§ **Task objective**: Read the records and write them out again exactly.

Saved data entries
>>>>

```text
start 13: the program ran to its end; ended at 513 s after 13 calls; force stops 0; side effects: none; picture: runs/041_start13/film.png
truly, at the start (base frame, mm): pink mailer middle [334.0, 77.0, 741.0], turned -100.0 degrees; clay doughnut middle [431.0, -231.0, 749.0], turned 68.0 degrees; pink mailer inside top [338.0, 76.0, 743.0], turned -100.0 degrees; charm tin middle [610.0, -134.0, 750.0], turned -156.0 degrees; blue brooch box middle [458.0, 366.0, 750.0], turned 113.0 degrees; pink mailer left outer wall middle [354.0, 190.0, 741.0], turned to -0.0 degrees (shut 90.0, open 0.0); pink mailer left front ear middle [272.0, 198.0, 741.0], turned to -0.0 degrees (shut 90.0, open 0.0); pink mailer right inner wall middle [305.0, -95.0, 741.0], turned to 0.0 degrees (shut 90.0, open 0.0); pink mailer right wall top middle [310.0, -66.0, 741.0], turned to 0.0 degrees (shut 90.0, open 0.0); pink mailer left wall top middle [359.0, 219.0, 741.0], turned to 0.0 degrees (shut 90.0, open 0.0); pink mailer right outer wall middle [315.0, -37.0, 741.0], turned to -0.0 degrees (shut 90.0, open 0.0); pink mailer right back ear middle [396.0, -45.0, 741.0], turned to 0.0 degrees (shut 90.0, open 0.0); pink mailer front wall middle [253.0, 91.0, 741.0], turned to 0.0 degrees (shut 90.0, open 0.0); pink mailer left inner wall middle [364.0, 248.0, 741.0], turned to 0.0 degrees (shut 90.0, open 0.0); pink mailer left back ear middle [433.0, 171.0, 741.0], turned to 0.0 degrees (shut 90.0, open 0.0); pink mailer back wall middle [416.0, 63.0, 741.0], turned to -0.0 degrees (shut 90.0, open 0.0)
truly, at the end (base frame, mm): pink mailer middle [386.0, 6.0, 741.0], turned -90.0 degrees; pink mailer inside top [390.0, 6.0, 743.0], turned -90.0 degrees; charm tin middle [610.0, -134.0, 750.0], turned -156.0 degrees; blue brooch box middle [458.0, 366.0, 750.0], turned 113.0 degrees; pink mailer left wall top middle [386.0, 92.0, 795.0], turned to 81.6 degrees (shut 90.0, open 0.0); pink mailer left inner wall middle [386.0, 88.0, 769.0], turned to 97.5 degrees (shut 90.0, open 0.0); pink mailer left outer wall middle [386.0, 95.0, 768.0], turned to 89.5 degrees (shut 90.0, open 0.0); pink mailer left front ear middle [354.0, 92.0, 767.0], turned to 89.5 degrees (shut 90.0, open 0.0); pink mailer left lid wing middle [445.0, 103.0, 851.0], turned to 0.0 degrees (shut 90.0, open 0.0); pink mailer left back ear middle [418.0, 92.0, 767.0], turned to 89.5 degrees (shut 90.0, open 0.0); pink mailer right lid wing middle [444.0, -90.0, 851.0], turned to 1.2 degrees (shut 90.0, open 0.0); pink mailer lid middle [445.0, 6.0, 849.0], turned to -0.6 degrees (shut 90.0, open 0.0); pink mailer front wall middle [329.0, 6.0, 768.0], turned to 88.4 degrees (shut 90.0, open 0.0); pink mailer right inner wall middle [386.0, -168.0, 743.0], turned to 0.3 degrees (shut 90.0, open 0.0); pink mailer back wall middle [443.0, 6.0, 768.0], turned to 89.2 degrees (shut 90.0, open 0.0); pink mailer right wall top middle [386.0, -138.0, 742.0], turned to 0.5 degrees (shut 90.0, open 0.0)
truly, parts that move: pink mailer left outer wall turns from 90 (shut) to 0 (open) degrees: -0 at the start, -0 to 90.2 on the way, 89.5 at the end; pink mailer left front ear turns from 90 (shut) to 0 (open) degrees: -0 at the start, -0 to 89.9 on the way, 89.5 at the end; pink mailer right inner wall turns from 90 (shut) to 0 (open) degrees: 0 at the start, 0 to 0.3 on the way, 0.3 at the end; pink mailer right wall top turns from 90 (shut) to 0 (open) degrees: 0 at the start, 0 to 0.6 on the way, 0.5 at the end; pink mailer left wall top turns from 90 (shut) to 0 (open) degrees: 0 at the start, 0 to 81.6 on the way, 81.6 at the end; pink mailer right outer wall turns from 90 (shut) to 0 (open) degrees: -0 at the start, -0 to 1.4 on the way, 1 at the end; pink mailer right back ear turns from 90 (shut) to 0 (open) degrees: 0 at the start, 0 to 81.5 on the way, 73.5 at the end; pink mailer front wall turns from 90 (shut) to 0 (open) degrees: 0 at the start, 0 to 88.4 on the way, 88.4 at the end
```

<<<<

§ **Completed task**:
```text
start 13: the program ran to its end; ended at 513 s after 13 calls; force stops 0; side effects: none; picture: runs/041_start13/film.png
truly, at the start (base frame, mm): pink mailer middle [334.0, 77.0, 741.0], turned -100.0 degrees; clay doughnut middle [431.0, -231.0, 749.0], turned 68.0 degrees; pink mailer inside top [338.0, 76.0, 743.0], turned -100.0 degrees; charm tin middle [610.0, -134.0, 750.0], turned -156.0 degrees; blue brooch box middle [458.0, 366.0, 750.0], turned 113.0 degrees; pink mailer left outer wall middle [354.0, 190.0, 741.0], turned to -0.0 degrees (shut 90.0, open 0.0); pink mailer left front ear middle [272.0, 198.0, 741.0], turned to -0.0 degrees (shut 90.0, open 0.0); pink mailer right inner wall middle [305.0, -95.0, 741.0], turned to 0.0 degrees (shut 90.0, open 0.0); pink mailer right wall top middle [310.0, -66.0, 741.0], turned to 0.0 degrees (shut 90.0, open 0.0); pink mailer left wall top middle [359.0, 219.0, 741.0], turned to 0.0 degrees (shut 90.0, open 0.0); pink mailer right outer wall middle [315.0, -37.0, 741.0], turned to -0.0 degrees (shut 90.0, open 0.0); pink mailer right back ear middle [396.0, -45.0, 741.0], turned to 0.0 degrees (shut 90.0, open 0.0); pink mailer front wall middle [253.0, 91.0, 741.0], turned to 0.0 degrees (shut 90.0, open 0.0); pink mailer left inner wall middle [364.0, 248.0, 741.0], turned to 0.0 degrees (shut 90.0, open 0.0); pink mailer left back ear middle [433.0, 171.0, 741.0], turned to 0.0 degrees (shut 90.0, open 0.0); pink mailer back wall middle [416.0, 63.0, 741.0], turned to -0.0 degrees (shut 90.0, open 0.0)
truly, at the end (base frame, mm): pink mailer middle [386.0, 6.0, 741.0], turned -90.0 degrees; pink mailer inside top [390.0, 6.0, 743.0], turned -90.0 degrees; charm tin middle [610.0, -134.0, 750.0], turned -156.0 degrees; blue brooch box middle [458.0, 366.0, 750.0], turned 113.0 degrees; pink mailer left wall top middle [386.0, 92.0, 795.0], turned to 81.6 degrees (shut 90.0, open 0.0); pink mailer left inner wall middle [386.0, 88.0, 769.0], turned to 97.5 degrees (shut 90.0, open 0.0); pink mailer left outer wall middle [386.0, 95.0, 768.0], turned to 89.5 degrees (shut 90.0, open 0.0); pink mailer left front ear middle [354.0, 92.0, 767.0], turned to 89.5 degrees (shut 90.0, open 0.0); pink mailer left lid wing middle [445.0, 103.0, 851.0], turned to 0.0 degrees (shut 90.0, open 0.0); pink mailer left back ear middle [418.0, 92.0, 767.0], turned to 89.5 degrees (shut 90.0, open 0.0); pink mailer right lid wing middle [444.0, -90.0, 851.0], turned to 1.2 degrees (shut 90.0, open 0.0); pink mailer lid middle [445.0, 6.0, 849.0], turned to -0.6 degrees (shut 90.0, open 0.0); pink mailer front wall middle [329.0, 6.0, 768.0], turned to 88.4 degrees (shut 90.0, open 0.0); pink mailer right inner wall middle [386.0, -168.0, 743.0], turned to 0.3 degrees (shut 90.0, open 0.0); pink mailer back wall middle [443.0, 6.0, 768.0], turned to 89.2 degrees (shut 90.0, open 0.0); pink mailer right wall top middle [386.0, -138.0, 742.0], turned to 0.5 degrees (shut 90.0, open 0.0)
truly, parts that move: pink mailer left outer wall turns from 90 (shut) to 0 (open) degrees: -0 at the start, -0 to 90.2 on the way, 89.5 at the end; pink mailer left front ear turns from 90 (shut) to 0 (open) degrees: -0 at the start, -0 to 89.9 on the way, 89.5 at the end; pink mailer right inner wall turns from 90 (shut) to 0 (open) degrees: 0 at the start, 0 to 0.3 on the way, 0.3 at the end; pink mailer right wall top turns from 90 (shut) to 0 (open) degrees: 0 at the start, 0 to 0.6 on the way, 0.5 at the end; pink mailer left wall top turns from 90 (shut) to 0 (open) degrees: 0 at the start, 0 to 81.6 on the way, 81.6 at the end; pink mailer right outer wall turns from 90 (shut) to 0 (open) degrees: -0 at the start, -0 to 1.4 on the way, 1 at the end; pink mailer right back ear turns from 90 (shut) to 0 (open) degrees: 0 at the start, 0 to 81.5 on the way, 73.5 at the end; pink mailer front wall turns from 90 (shut) to 0 (open) degrees: 0 at the start, 0 to 88.4 on the way, 88.4 at the end
```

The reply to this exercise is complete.